Friday, June 4, 2010

Comedy trio tops Thai box office for two weeks

Proving the resilience of Thai slapstick comedy, Sam Yan (สามย่าน), a three-story collaboration by directors Yuthlert Sippapak, Ping Lumprapleung and Jaroenporn “Kotee Aramboy” Onlamai for Film R Us, has been the No. 1 movie in Thailand for the past two weeks.

According to Box Office Mojo, Sam Yan earned $285,635, about 9.3 million baht, on its second weekend of release on May 27-30.

Opening weekend May 20-23, it earned $216,850, about 7 million baht, to laugh off the likes of Shrek Forever After, Robin Hood and The Losers.

Compared to previous weeks, overall box-office receipts were down by around half the weekend of May 20-23, when a curfew was imposed in the deadly and destructive violence that spread in the aftermath of the May 19 crackdown on the red-shirt political protests in Bangkok. That black weekend saw the arson blaze of the historic Siam Theatre and the torching of the CentralWorld shopping center, shuttering the 15-screen SF World Cinema, the country's largest multiplex.

B.O. totals have rebounded since the lifting of the nighttime curfew on May 29.

Other Thai films released in the past couple of weeks have not performed as strong as Sam Yan, which by the way is not playing anywhere with English subtitles.

Last weekend's new release, Sin Sisters 2, (ผู้หญิง 5 บาป 2, Phu Ying Ha Bap Song), opened in fourth place, earning $92,430 (about 3 million baht). Released by Mongkol Films, the sex comedy about five women being tortured into telling their sauciest secrets, is the first Thai commercial release to get the restrictive 20- classification under the Kingdom's new motion-picture ratings system. The required I.D. checks are apparently keeping younger moviegoers away.

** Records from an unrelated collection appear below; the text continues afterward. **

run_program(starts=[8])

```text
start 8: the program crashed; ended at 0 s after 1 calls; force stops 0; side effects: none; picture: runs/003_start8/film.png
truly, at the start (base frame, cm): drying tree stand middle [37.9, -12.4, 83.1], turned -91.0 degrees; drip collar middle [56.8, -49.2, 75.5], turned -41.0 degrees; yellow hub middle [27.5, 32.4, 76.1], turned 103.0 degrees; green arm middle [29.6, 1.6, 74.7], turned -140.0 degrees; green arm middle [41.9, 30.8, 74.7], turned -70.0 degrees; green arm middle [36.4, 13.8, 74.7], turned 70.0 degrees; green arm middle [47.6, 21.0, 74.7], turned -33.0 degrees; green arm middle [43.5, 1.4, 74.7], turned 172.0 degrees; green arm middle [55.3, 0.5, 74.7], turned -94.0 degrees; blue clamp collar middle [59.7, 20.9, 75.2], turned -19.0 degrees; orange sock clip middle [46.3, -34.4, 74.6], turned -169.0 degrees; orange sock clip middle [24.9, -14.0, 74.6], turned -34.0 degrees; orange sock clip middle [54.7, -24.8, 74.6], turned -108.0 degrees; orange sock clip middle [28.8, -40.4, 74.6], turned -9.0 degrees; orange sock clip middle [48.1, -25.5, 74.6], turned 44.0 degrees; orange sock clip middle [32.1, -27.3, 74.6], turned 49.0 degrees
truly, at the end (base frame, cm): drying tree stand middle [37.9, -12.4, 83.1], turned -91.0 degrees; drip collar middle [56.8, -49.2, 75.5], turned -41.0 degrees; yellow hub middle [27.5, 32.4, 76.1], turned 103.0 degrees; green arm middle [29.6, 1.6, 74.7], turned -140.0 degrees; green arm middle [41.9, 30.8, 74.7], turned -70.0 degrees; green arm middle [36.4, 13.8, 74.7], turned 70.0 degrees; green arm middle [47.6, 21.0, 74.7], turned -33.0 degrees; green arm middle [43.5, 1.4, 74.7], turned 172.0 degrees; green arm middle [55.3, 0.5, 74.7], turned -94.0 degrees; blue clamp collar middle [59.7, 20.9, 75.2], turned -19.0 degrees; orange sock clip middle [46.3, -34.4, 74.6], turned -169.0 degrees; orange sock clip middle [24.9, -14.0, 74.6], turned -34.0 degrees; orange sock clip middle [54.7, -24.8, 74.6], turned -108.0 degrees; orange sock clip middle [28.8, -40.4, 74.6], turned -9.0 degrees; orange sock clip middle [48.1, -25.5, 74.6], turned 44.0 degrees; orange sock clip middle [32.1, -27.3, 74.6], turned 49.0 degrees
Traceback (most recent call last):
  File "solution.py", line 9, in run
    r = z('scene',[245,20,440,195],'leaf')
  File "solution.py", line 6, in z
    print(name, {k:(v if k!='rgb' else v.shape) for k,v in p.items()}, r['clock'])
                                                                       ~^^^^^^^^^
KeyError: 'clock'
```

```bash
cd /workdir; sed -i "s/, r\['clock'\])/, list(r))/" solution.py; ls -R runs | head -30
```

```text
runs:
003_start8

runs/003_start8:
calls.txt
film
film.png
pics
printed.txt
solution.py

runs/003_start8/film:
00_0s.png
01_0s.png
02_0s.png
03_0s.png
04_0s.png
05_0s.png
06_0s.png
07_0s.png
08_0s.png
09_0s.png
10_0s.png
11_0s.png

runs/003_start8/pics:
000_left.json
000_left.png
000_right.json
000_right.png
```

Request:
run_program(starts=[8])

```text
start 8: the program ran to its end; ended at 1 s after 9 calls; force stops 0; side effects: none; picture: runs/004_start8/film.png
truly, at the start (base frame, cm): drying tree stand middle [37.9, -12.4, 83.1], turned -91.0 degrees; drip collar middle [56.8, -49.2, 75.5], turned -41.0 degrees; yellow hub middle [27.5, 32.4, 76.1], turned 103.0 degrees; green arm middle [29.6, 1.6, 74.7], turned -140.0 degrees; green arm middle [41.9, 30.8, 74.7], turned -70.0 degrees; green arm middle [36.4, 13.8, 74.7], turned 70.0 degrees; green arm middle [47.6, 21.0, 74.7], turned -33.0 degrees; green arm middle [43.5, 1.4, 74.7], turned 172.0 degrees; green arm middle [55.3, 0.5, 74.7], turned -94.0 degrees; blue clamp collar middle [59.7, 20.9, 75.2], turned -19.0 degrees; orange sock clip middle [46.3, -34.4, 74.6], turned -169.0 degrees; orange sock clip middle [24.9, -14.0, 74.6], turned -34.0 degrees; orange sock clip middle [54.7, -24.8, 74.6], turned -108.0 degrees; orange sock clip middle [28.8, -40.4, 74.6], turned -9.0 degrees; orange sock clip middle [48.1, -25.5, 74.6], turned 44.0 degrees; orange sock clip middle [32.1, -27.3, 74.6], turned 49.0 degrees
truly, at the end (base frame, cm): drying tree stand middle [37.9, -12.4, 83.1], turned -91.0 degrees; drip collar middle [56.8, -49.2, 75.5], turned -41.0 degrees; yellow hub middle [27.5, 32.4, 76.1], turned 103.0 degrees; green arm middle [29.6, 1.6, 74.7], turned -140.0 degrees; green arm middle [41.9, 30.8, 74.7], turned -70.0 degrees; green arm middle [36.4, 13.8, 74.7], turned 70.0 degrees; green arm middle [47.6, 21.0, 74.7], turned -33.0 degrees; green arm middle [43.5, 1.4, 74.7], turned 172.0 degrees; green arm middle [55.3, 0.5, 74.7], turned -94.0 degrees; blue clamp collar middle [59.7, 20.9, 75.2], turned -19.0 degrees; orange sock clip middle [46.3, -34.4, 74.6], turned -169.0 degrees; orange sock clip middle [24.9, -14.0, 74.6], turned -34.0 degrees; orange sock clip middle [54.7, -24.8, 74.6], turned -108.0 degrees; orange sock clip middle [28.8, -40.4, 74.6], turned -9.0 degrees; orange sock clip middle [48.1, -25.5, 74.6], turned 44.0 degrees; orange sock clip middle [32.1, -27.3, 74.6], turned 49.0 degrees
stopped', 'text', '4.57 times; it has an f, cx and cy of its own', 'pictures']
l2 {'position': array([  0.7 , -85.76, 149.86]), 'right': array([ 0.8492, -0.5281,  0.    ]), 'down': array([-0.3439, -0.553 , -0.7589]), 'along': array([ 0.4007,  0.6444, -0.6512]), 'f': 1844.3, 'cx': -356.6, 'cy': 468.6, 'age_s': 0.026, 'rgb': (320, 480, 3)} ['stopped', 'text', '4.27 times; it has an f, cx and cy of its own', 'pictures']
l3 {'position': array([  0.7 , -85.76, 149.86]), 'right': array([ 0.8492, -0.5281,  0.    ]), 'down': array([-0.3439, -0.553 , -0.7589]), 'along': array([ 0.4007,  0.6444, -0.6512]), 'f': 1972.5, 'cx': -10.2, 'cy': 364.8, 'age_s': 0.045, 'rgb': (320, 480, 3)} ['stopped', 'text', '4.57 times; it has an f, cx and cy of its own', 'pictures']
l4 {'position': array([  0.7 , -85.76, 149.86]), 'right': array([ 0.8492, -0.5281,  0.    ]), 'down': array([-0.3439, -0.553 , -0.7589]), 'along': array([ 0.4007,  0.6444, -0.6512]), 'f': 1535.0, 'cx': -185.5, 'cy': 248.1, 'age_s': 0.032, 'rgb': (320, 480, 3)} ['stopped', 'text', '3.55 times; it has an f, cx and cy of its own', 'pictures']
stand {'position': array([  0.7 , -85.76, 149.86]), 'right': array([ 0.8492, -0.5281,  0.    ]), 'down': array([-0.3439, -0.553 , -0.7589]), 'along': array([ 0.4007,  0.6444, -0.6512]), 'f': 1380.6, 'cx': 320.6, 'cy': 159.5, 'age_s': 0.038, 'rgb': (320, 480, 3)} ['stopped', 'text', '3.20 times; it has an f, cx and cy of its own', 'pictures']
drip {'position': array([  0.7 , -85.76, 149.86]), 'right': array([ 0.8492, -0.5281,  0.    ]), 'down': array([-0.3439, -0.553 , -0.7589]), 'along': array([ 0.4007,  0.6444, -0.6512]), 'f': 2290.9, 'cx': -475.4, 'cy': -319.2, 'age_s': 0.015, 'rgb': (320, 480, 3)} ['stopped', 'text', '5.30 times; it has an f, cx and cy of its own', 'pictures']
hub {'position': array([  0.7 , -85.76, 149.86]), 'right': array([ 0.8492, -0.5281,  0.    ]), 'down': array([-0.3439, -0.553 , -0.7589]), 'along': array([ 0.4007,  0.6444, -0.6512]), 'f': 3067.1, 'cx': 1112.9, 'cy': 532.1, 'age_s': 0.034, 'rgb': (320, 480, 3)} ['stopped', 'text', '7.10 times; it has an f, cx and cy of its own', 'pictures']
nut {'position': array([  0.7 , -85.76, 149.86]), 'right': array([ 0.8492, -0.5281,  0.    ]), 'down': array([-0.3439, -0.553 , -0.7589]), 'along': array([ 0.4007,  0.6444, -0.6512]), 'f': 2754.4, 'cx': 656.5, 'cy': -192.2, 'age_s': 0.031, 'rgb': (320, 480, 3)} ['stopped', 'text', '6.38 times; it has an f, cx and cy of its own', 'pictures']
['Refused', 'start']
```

Tony Jaa's historical martial-arts drama Ong-Bak 3 was hanging in 11th place, with a gross-to-date of around $1.3 million (43 million baht). The second of a pair of prequels to the smash-hit 2003 first entry, Ong-Bak 3 struggled against the Hollywood releases of Iron Man 2 and Robin Hood and its release during the political protests made it a comparatively weak performer. It has also had a poor critical reception.

The embattled action star has since become a monk, which is routine for Thai Buddhist men and usually only temporary, lasting about a month or so. But foreign websites and bloggers are speculating, perhaps wrongly, he will stay in the monkhood forever, or at least until his talent contract with studio Sahamongkolfilm International runs out.